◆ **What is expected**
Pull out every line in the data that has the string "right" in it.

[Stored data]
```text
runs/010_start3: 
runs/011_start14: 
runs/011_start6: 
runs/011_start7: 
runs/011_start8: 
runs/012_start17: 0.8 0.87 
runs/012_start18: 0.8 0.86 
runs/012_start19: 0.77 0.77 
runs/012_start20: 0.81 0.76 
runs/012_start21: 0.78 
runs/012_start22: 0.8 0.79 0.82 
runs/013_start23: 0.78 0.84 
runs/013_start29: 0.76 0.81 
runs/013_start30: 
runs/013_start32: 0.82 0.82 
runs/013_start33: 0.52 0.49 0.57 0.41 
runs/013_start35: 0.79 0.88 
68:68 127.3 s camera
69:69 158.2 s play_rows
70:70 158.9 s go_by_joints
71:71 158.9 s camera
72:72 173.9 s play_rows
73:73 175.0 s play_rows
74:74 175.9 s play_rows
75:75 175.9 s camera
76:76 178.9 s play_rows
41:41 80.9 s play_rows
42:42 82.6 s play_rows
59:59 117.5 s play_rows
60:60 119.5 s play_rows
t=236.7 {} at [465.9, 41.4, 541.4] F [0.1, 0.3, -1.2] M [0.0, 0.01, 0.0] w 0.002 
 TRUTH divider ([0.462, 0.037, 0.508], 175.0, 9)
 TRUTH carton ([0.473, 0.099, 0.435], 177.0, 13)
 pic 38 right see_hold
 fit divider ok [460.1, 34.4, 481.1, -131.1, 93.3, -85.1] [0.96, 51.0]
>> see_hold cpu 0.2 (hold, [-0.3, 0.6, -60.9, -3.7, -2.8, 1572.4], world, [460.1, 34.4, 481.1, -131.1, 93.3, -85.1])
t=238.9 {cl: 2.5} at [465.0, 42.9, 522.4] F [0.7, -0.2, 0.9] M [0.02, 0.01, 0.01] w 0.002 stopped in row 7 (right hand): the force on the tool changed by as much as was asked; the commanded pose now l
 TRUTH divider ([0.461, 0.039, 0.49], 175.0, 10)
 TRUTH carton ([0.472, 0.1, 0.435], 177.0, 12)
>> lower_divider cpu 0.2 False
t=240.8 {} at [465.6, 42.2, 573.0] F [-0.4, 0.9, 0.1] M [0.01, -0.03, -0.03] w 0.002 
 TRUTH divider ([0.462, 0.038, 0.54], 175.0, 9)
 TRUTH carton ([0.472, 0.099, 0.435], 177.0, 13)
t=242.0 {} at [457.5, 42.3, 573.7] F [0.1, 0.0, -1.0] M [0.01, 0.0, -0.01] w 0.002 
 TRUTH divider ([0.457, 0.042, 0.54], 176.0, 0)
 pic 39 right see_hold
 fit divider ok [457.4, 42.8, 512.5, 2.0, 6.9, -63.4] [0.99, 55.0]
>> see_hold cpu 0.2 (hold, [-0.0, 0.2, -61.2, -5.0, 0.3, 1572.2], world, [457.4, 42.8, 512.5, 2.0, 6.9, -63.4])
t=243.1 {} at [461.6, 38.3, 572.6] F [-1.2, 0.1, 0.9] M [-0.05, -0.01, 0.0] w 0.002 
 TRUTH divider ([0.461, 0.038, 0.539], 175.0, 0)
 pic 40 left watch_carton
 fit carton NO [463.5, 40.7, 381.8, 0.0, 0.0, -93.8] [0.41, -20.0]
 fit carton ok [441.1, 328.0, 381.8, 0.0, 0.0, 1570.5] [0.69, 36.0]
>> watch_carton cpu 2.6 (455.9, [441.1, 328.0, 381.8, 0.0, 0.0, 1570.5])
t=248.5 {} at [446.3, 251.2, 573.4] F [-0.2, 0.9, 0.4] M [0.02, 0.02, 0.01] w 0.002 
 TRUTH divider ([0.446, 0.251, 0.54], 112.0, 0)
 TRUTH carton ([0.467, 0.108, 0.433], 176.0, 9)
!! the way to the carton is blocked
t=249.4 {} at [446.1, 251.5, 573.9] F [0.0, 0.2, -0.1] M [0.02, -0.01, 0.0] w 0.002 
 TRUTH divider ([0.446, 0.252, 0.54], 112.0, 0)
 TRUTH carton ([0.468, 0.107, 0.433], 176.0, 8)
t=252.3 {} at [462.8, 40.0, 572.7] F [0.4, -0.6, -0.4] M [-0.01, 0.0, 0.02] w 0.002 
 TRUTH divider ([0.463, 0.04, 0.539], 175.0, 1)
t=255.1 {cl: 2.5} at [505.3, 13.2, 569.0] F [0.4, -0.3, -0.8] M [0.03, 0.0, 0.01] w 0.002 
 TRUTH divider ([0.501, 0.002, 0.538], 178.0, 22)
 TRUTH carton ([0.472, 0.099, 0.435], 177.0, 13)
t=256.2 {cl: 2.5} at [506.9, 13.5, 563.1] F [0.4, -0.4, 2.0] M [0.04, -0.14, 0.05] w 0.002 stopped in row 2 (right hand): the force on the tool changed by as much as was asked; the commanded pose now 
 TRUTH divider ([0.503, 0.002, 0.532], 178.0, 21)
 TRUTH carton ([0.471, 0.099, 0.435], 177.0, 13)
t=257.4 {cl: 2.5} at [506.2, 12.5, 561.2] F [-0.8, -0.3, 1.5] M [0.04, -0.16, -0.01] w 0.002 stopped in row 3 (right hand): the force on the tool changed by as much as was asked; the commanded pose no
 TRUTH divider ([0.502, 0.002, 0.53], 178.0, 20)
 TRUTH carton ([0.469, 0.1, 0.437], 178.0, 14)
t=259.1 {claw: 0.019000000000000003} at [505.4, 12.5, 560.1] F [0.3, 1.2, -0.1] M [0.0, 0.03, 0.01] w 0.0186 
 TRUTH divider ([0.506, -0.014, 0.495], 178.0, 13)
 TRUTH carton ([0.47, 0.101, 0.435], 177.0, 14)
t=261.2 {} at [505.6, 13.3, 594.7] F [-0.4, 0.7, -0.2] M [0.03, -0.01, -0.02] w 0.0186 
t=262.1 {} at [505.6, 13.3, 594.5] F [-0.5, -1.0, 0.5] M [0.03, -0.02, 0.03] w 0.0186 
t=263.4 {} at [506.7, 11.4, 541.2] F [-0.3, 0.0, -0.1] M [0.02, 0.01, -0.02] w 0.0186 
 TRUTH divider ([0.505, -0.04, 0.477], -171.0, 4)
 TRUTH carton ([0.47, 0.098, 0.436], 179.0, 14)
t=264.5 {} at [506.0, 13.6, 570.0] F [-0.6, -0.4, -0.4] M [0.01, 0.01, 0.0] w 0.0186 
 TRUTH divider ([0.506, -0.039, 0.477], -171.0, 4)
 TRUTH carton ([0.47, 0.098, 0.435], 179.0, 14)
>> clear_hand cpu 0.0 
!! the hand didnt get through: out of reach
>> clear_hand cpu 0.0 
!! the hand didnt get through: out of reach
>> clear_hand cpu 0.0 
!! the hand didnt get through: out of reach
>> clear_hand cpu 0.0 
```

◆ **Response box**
 pic 38 right see_hold
t=238.9 {cl: 2.5} at [465.0, 42.9, 522.4] F [0.7, -0.2, 0.9] M [0.02, 0.01, 0.01] w 0.002 stopped in row 7 (right hand): the force on the tool changed by as much as was asked; the commanded pose now l
 pic 39 right see_hold
t=256.2 {cl: 2.5} at [506.9, 13.5, 563.1] F [0.4, -0.4, 2.0] M [0.04, -0.14, 0.05] w 0.002 stopped in row 2 (right hand): the force on the tool changed by as much as was asked; the commanded pose now 
t=257.4 {cl: 2.5} at [506.2, 12.5, 561.2] F [-0.8, -0.3, 1.5] M [0.04, -0.16, -0.01] w 0.002 stopped in row 3 (right hand): the force on the tool changed by as much as was asked; the commanded pose no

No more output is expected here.